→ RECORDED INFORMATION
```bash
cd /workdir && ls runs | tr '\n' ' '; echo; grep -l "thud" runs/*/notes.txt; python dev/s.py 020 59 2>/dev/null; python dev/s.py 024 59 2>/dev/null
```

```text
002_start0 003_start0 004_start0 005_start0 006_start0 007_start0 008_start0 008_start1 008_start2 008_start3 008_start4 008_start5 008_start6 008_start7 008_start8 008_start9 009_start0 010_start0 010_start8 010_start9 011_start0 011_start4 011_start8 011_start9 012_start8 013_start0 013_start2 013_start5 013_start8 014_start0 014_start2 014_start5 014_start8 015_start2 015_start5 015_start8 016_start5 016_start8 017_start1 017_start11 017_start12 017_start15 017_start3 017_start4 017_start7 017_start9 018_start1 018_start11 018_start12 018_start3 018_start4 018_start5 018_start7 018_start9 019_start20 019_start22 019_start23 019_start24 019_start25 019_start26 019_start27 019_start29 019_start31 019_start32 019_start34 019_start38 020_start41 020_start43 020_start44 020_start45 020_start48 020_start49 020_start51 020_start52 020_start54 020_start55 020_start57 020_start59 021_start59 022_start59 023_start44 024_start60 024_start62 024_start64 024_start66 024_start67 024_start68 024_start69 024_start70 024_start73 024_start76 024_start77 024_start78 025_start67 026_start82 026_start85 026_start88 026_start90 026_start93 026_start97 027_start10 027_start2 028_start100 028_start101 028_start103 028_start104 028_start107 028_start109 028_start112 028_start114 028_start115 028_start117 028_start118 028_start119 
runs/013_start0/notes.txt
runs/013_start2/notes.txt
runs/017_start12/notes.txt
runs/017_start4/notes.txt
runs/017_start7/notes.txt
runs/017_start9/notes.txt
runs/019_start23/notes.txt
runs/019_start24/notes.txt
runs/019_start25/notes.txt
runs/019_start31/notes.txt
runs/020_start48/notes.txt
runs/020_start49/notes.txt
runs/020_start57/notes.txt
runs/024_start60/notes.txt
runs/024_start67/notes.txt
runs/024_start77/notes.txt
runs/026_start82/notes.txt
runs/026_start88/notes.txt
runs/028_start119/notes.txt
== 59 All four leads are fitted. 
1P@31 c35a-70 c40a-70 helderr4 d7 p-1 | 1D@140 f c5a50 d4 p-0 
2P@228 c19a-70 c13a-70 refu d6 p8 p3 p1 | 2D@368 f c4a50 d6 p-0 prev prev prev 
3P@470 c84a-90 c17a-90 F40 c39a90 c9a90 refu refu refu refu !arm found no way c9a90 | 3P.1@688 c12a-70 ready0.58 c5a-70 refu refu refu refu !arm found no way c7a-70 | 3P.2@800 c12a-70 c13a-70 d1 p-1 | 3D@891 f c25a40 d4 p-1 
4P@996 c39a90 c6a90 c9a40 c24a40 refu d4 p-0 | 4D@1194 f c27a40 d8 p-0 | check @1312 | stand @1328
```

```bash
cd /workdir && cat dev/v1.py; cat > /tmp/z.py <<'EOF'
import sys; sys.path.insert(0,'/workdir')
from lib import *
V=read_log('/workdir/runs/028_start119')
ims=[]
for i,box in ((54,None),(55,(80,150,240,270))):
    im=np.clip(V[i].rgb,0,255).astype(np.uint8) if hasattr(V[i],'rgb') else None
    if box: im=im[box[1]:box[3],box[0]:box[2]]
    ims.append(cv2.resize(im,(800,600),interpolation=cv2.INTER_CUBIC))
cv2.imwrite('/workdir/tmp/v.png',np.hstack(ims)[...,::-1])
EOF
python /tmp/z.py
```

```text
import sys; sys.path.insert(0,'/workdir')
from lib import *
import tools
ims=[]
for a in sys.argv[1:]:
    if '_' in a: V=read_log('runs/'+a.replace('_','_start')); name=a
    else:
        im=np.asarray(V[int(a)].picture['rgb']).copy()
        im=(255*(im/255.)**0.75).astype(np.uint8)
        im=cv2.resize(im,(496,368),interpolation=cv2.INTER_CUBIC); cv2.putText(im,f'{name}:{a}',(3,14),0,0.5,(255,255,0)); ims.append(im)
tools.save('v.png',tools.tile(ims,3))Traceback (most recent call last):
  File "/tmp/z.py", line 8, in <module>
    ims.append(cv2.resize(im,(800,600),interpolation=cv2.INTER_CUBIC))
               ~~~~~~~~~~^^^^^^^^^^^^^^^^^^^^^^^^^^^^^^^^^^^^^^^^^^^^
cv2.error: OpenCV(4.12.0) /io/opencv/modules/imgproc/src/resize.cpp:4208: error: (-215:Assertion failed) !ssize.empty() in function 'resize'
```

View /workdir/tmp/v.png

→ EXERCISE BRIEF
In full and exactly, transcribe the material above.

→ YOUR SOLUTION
```bash
cd /workdir && ls runs | tr '\n' ' '; echo; grep -l "thud" runs/*/notes.txt; python dev/s.py 020 59 2>/dev/null; python dev/s.py 024 59 2>/dev/null
```

```text
002_start0 003_start0 004_start0 005_start0 006_start0 007_start0 008_start0 008_start1 008_start2 008_start3 008_start4 008_start5 008_start6 008_start7 008_start8 008_start9 009_start0 010_start0 010_start8 010_start9 011_start0 011_start4 011_start8 011_start9 012_start8 013_start0 013_start2 013_start5 013_start8 014_start0 014_start2 014_start5 014_start8 015_start2 015_start5 015_start8 016_start5 016_start8 017_start1 017_start11 017_start12 017_start15 017_start3 017_start4 017_start7 017_start9 018_start1 018_start11 018_start12 018_start3 018_start4 018_start5 018_start7 018_start9 019_start20 019_start22 019_start23 019_start24 019_start25 019_start26 019_start27 019_start29 019_start31 019_start32 019_start34 019_start38 020_start41 020_start43 020_start44 020_start45 020_start48 020_start49 020_start51 020_start52 020_start54 020_start55 020_start57 020_start59 021_start59 022_start59 023_start44 024_start60 024_start62 024_start64 024_start66 024_start67 024_start68 024_start69 024_start70 024_start73 024_start76 024_start77 024_start78 025_start67 026_start82 026_start85 026_start88 026_start90 026_start93 026_start97 027_start10 027_start2 028_start100 028_start101 028_start103 028_start104 028_start107 028_start109 028_start112 028_start114 028_start115 028_start117 028_start118 028_start119 
runs/013_start0/notes.txt
runs/013_start2/notes.txt
runs/017_start12/notes.txt
runs/017_start4/notes.txt
runs/017_start7/notes.txt
runs/017_start9/notes.txt
runs/019_start23/notes.txt
runs/019_start24/notes.txt
runs/019_start25/notes.txt
runs/019_start31/notes.txt
runs/020_start48/notes.txt
runs/020_start49/notes.txt
runs/020_start57/notes.txt
runs/024_start60/notes.txt
runs/024_start67/notes.txt
runs/024_start77/notes.txt
runs/026_start82/notes.txt
runs/026_start88/notes.txt
runs/028_start119/notes.txt
== 59 All four leads are fitted. 
1P@31 c35a-70 c40a-70 helderr4 d7 p-1 | 1D@140 f c5a50 d4 p-0 
2P@228 c19a-70 c13a-70 refu d6 p8 p3 p1 | 2D@368 f c4a50 d6 p-0 prev prev prev 
3P@470 c84a-90 c17a-90 F40 c39a90 c9a90 refu refu refu refu !arm found no way c9a90 | 3P.1@688 c12a-70 ready0.58 c5a-70 refu refu refu refu !arm found no way c7a-70 | 3P.2@800 c12a-70 c13a-70 d1 p-1 | 3D@891 f c25a40 d4 p-1 
4P@996 c39a90 c6a90 c9a40 c24a40 refu d4 p-0 | 4D@1194 f c27a40 d8 p-0 | check @1312 | stand @1328
```

```bash
cd /workdir && cat dev/v1.py; cat > /tmp/z.py <<'EOF'
import sys; sys.path.insert(0,'/workdir')
from lib import *
V=read_log('/workdir/runs/028_start119')
ims=[]
for i,box in ((54,None),(55,(80,150,240,270))):
    im=np.clip(V[i].rgb,0,255).astype(np.uint8) if hasattr(V[i],'rgb') else None
    if box: im=im[box[1]:box[3],box[0]:box[2]]
    ims.append(cv2.resize(im,(800,600),interpolation=cv2.INTER_CUBIC))
cv2.imwrite('/workdir/tmp/v.png',np.hstack(ims)[...,::-1])
EOF
python /tmp/z.py
```

```text
import sys; sys.path.insert(0,'/workdir')
from lib import *
import tools
ims=[]
for a in sys.argv[1:]:
    if '_' in a: V=read_log('runs/'+a.replace('_','_start')); name=a
    else:
        im=np.asarray(V[int(a)].picture['rgb']).copy()
        im=(255*(im/255.)**0.75).astype(np.uint8)
        im=cv2.resize(im,(496,368),interpolation=cv2.INTER_CUBIC); cv2.putText(im,f'{name}:{a}',(3,14),0,0.5,(255,255,0)); ims.append(im)
tools.save('v.png',tools.tile(ims,3))Traceback (most recent call last):
  File "/tmp/z.py", line 8, in <module>
    ims.append(cv2.resize(im,(800,600),interpolation=cv2.INTER_CUBIC))
               ~~~~~~~~~~^^^^^^^^^^^^^^^^^^^^^^^^^^^^^^^^^^^^^^^^^^^^
cv2.error: OpenCV(4.12.0) /io/opencv/modules/imgproc/src/resize.cpp:4208: error: (-215:Assertion failed) !ssize.empty() in function 'resize'
```

View /workdir/tmp/v.png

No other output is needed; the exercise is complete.